As shown in Fig. 9, after the tensile testing, the microscopic morphology of the fracture of each specimen was observed using SEM. The microscopic morphology of the fractures of all specimens shows numerous dimples, while the dimples are more dense and deeper in Fig. 9b, c, indicating that the transverse and longitudinal specimens experienced more severe plastic deformation before the failure, whose toughness is better since the fine equiaxed grains were formed via recrystallization.

Fig. 9
figure 9

Fracture surface of specimens: a BM; b transverse specimen; c longitudinal specimen

Full size image

4 Conclusions

AFSD is a relatively new solid-state additive technology. In this work, a layer of aluminum alloy material was successfully deposited on the substrate, whose microstructure and mechanical properties were systematically investigated, and the conclusions are as follows:

  1. (1)

    The interface between the deposited layer and the substrate presents a wave-shaped appearance, porosities are observed in some local areas, and a large number of flashes are generated in this area due to the lack of lateral axial restraint at the edges of the deposition layer.

  2. (2)

    The grains in the BM show an elongated-shaped appearance with a more uniform orientation and a large number of subcrystalline structures due to the rolling process. In the cross-section of the deposition layer, the degree of recrystallization in the central region is relatively high, where the grains are fine, the percentage of HAGB is more than 50%, and the texture orientation is random. Nevertheless, the material in the edge position flows with the rotation of the tool head, and the grains are not uniformly distributed.

  3. (3)

    The hardness in the cross-section of the deposition layer presents a gradient distribution, with a 10% reduction of hardness in the central region compared to that at the edge regions.
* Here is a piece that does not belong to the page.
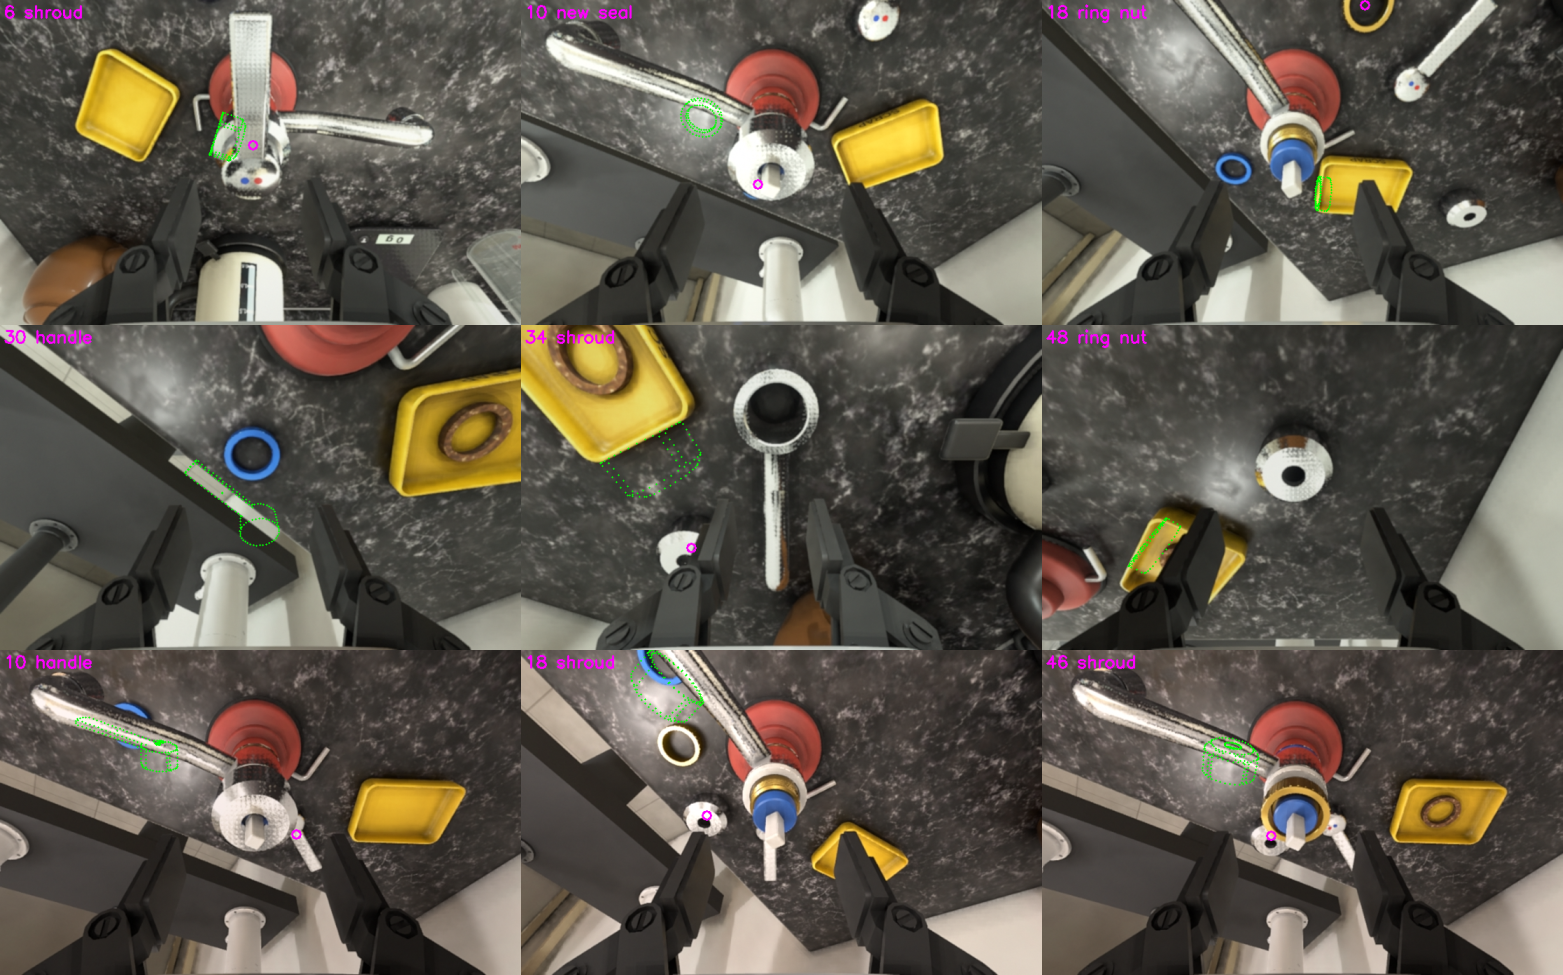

When tensile tests were performed on both transverse and longitudinal specimens of the deposition layer, the strain distribution was found to be non-uniform, indicating the existence of a mechanical property gradient in both directions. In addition, the strength in the transverse and longitudinal specimens decreased by 20% and 37%, respectively, while the elongation increased by 16% and 42%. It was found that all specimens showed ductile fracture with the presence of tough nests, while the distribution of dimples in the deposition was more dense and deeper where the material experienced more intense plastic deformation.